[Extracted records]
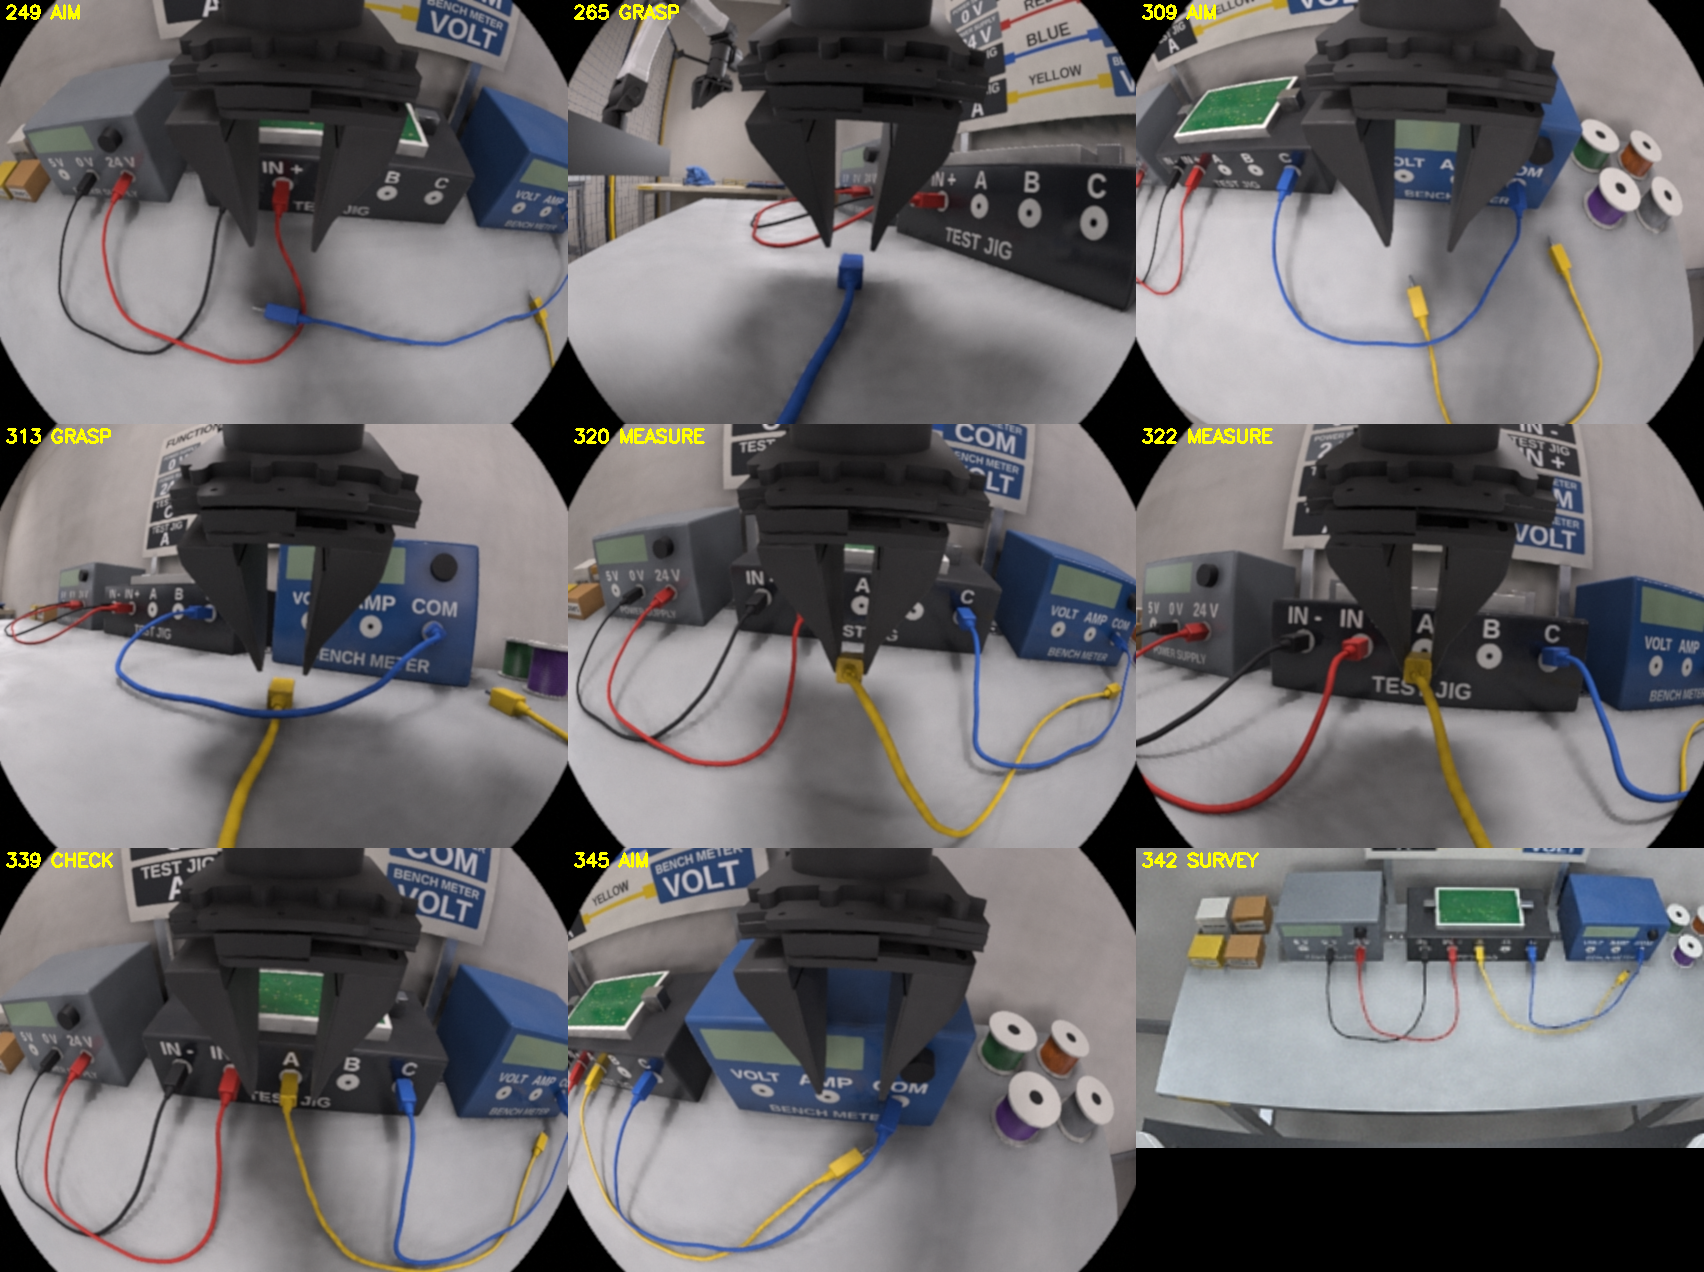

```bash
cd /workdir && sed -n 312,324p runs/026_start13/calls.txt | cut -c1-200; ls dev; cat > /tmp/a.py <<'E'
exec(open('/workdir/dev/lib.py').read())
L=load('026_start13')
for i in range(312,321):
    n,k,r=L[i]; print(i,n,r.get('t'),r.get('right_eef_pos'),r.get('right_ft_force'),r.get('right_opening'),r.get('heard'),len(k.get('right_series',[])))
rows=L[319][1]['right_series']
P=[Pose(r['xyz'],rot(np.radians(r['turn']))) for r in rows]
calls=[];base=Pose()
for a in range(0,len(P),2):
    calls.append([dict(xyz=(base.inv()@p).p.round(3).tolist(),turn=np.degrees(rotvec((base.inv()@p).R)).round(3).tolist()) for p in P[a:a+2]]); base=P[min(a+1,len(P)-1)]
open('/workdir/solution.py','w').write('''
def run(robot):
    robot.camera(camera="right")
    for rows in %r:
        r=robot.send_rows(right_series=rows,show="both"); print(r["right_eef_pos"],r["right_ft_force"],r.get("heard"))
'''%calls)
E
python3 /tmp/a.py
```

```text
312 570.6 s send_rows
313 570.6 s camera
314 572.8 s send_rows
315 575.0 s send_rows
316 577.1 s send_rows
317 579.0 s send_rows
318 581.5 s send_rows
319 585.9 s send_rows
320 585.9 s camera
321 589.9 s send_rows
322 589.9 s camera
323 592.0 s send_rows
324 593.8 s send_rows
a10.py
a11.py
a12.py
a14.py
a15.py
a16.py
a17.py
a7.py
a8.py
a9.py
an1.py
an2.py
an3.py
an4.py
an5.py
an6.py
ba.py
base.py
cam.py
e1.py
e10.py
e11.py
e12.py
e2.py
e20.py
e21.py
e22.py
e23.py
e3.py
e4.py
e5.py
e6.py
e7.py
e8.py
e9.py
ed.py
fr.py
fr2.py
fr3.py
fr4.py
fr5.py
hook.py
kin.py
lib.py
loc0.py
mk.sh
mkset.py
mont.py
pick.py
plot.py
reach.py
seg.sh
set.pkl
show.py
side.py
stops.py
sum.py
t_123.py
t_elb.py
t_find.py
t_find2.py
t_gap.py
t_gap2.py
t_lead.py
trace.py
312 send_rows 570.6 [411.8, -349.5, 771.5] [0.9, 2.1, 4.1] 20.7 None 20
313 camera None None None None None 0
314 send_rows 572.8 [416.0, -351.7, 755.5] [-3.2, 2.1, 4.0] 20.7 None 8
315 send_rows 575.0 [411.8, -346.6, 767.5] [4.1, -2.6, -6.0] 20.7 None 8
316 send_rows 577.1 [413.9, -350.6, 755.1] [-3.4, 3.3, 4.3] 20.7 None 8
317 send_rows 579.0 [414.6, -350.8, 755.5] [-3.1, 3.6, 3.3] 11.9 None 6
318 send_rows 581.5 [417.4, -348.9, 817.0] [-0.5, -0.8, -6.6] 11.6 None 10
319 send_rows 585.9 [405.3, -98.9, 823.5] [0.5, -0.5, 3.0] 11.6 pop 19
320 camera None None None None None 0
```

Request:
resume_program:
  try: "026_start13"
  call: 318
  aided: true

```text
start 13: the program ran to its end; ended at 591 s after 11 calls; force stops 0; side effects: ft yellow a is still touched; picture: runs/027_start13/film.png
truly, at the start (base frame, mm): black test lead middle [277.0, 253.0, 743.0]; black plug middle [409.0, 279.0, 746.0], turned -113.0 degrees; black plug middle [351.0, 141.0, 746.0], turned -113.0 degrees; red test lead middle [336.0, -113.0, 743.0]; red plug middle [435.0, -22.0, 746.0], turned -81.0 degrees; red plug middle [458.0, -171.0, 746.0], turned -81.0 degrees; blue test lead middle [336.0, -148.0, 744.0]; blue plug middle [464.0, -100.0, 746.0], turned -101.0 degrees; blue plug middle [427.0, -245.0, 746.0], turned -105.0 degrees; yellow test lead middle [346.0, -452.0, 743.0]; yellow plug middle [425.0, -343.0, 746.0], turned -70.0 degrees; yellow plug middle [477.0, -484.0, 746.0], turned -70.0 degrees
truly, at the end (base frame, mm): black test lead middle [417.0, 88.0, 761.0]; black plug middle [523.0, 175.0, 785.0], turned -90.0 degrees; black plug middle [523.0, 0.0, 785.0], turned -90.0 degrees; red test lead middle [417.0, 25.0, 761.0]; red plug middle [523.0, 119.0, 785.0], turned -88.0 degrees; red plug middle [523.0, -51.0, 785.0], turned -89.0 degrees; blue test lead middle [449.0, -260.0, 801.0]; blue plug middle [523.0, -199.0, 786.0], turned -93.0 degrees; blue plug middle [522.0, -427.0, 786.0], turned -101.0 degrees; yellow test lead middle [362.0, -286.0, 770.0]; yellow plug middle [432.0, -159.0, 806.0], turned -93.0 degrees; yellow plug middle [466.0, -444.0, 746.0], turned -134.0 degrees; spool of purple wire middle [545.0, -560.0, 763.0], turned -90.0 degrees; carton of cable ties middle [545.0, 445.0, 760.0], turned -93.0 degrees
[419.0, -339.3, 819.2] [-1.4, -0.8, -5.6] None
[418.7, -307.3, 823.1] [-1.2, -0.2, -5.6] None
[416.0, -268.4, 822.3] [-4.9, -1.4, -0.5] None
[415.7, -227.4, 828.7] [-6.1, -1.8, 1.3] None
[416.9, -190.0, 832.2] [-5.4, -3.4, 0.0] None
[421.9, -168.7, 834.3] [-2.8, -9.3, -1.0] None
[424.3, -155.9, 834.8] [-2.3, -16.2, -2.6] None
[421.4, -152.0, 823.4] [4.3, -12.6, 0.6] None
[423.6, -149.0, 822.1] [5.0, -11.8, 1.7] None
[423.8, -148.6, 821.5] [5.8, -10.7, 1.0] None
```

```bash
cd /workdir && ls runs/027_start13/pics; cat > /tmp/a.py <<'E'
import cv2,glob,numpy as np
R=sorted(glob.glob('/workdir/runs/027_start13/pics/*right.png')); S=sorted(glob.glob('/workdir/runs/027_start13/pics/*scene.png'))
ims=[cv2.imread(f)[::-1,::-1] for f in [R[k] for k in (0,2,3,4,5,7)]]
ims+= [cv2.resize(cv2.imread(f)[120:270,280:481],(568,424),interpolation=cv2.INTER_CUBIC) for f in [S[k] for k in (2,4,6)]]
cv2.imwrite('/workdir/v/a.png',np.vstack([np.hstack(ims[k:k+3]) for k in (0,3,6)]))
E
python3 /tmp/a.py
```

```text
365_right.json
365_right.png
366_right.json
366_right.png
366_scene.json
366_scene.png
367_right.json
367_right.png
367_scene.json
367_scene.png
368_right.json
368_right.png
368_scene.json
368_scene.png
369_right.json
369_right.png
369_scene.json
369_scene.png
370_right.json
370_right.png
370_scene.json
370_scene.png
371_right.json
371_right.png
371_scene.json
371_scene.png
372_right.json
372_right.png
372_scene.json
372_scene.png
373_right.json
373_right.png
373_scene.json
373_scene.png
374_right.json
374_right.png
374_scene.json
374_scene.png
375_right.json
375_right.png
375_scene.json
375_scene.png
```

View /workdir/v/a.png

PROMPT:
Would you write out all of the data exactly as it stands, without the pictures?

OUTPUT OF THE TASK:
```bash
cd /workdir && sed -n 312,324p runs/026_start13/calls.txt | cut -c1-200; ls dev; cat > /tmp/a.py <<'E'
exec(open('/workdir/dev/lib.py').read())
L=load('026_start13')
for i in range(312,321):
    n,k,r=L[i]; print(i,n,r.get('t'),r.get('right_eef_pos'),r.get('right_ft_force'),r.get('right_opening'),r.get('heard'),len(k.get('right_series',[])))
rows=L[319][1]['right_series']
P=[Pose(r['xyz'],rot(np.radians(r['turn']))) for r in rows]
calls=[];base=Pose()
for a in range(0,len(P),2):
    calls.append([dict(xyz=(base.inv()@p).p.round(3).tolist(),turn=np.degrees(rotvec((base.inv()@p).R)).round(3).tolist()) for p in P[a:a+2]]); base=P[min(a+1,len(P)-1)]
open('/workdir/solution.py','w').write('''
def run(robot):
    robot.camera(camera="right")
    for rows in %r:
        r=robot.send_rows(right_series=rows,show="both"); print(r["right_eef_pos"],r["right_ft_force"],r.get("heard"))
'''%calls)
E
python3 /tmp/a.py
```

```text
312 570.6 s send_rows
313 570.6 s camera
314 572.8 s send_rows
315 575.0 s send_rows
316 577.1 s send_rows
317 579.0 s send_rows
318 581.5 s send_rows
319 585.9 s send_rows
320 585.9 s camera
321 589.9 s send_rows
322 589.9 s camera
323 592.0 s send_rows
324 593.8 s send_rows
a10.py
a11.py
a12.py
a14.py
a15.py
a16.py
a17.py
a7.py
a8.py
a9.py
an1.py
an2.py
an3.py
an4.py
an5.py
an6.py
ba.py
base.py
cam.py
e1.py
e10.py
e11.py
e12.py
e2.py
e20.py
e21.py
e22.py
e23.py
e3.py
e4.py
e5.py
e6.py
e7.py
e8.py
e9.py
ed.py
fr.py
fr2.py
fr3.py
fr4.py
fr5.py
hook.py
kin.py
lib.py
loc0.py
mk.sh
mkset.py
mont.py
pick.py
plot.py
reach.py
seg.sh
set.pkl
show.py
side.py
stops.py
sum.py
t_123.py
t_elb.py
t_find.py
t_find2.py
t_gap.py
t_gap2.py
t_lead.py
trace.py
312 send_rows 570.6 [411.8, -349.5, 771.5] [0.9, 2.1, 4.1] 20.7 None 20
313 camera None None None None None 0
314 send_rows 572.8 [416.0, -351.7, 755.5] [-3.2, 2.1, 4.0] 20.7 None 8
315 send_rows 575.0 [411.8, -346.6, 767.5] [4.1, -2.6, -6.0] 20.7 None 8
316 send_rows 577.1 [413.9, -350.6, 755.1] [-3.4, 3.3, 4.3] 20.7 None 8
317 send_rows 579.0 [414.6, -350.8, 755.5] [-3.1, 3.6, 3.3] 11.9 None 6
318 send_rows 581.5 [417.4, -348.9, 817.0] [-0.5, -0.8, -6.6] 11.6 None 10
319 send_rows 585.9 [405.3, -98.9, 823.5] [0.5, -0.5, 3.0] 11.6 pop 19
320 camera None None None None None 0
```

Request:
resume_program:
  try: "026_start13"
  call: 318
  aided: true

```text
start 13: the program ran to its end; ended at 591 s after 11 calls; force stops 0; side effects: ft yellow a is still touched; picture: runs/027_start13/film.png
truly, at the start (base frame, mm): black test lead middle [277.0, 253.0, 743.0]; black plug middle [409.0, 279.0, 746.0], turned -113.0 degrees; black plug middle [351.0, 141.0, 746.0], turned -113.0 degrees; red test lead middle [336.0, -113.0, 743.0]; red plug middle [435.0, -22.0, 746.0], turned -81.0 degrees; red plug middle [458.0, -171.0, 746.0], turned -81.0 degrees; blue test lead middle [336.0, -148.0, 744.0]; blue plug middle [464.0, -100.0, 746.0], turned -101.0 degrees; blue plug middle [427.0, -245.0, 746.0], turned -105.0 degrees; yellow test lead middle [346.0, -452.0, 743.0]; yellow plug middle [425.0, -343.0, 746.0], turned -70.0 degrees; yellow plug middle [477.0, -484.0, 746.0], turned -70.0 degrees
truly, at the end (base frame, mm): black test lead middle [417.0, 88.0, 761.0]; black plug middle [523.0, 175.0, 785.0], turned -90.0 degrees; black plug middle [523.0, 0.0, 785.0], turned -90.0 degrees; red test lead middle [417.0, 25.0, 761.0]; red plug middle [523.0, 119.0, 785.0], turned -88.0 degrees; red plug middle [523.0, -51.0, 785.0], turned -89.0 degrees; blue test lead middle [449.0, -260.0, 801.0]; blue plug middle [523.0, -199.0, 786.0], turned -93.0 degrees; blue plug middle [522.0, -427.0, 786.0], turned -101.0 degrees; yellow test lead middle [362.0, -286.0, 770.0]; yellow plug middle [432.0, -159.0, 806.0], turned -93.0 degrees; yellow plug middle [466.0, -444.0, 746.0], turned -134.0 degrees; spool of purple wire middle [545.0, -560.0, 763.0], turned -90.0 degrees; carton of cable ties middle [545.0, 445.0, 760.0], turned -93.0 degrees
[419.0, -339.3, 819.2] [-1.4, -0.8, -5.6] None
[418.7, -307.3, 823.1] [-1.2, -0.2, -5.6] None
[416.0, -268.4, 822.3] [-4.9, -1.4, -0.5] None
[415.7, -227.4, 828.7] [-6.1, -1.8, 1.3] None
[416.9, -190.0, 832.2] [-5.4, -3.4, 0.0] None
[421.9, -168.7, 834.3] [-2.8, -9.3, -1.0] None
[424.3, -155.9, 834.8] [-2.3, -16.2, -2.6] None
[421.4, -152.0, 823.4] [4.3, -12.6, 0.6] None
[423.6, -149.0, 822.1] [5.0, -11.8, 1.7] None
[423.8, -148.6, 821.5] [5.8, -10.7, 1.0] None
```

```bash
cd /workdir && ls runs/027_start13/pics; cat > /tmp/a.py <<'E'
import cv2,glob,numpy as np
R=sorted(glob.glob('/workdir/runs/027_start13/pics/*right.png')); S=sorted(glob.glob('/workdir/runs/027_start13/pics/*scene.png'))
ims=[cv2.imread(f)[::-1,::-1] for f in [R[k] for k in (0,2,3,4,5,7)]]
ims+= [cv2.resize(cv2.imread(f)[120:270,280:481],(568,424),interpolation=cv2.INTER_CUBIC) for f in [S[k] for k in (2,4,6)]]
cv2.imwrite('/workdir/v/a.png',np.vstack([np.hstack(ims[k:k+3]) for k in (0,3,6)]))
E
python3 /tmp/a.py
```

```text
365_right.json
365_right.png
366_right.json
366_right.png
366_scene.json
366_scene.png
367_right.json
367_right.png
367_scene.json
367_scene.png
368_right.json
368_right.png
368_scene.json
368_scene.png
369_right.json
369_right.png
369_scene.json
369_scene.png
370_right.json
370_right.png
370_scene.json
370_scene.png
371_right.json
371_right.png
371_scene.json
371_scene.png
372_right.json
372_right.png
372_scene.json
372_scene.png
373_right.json
373_right.png
373_scene.json
373_scene.png
374_right.json
374_right.png
374_scene.json
374_scene.png
375_right.json
375_right.png
375_scene.json
375_scene.png
```

View /workdir/v/a.png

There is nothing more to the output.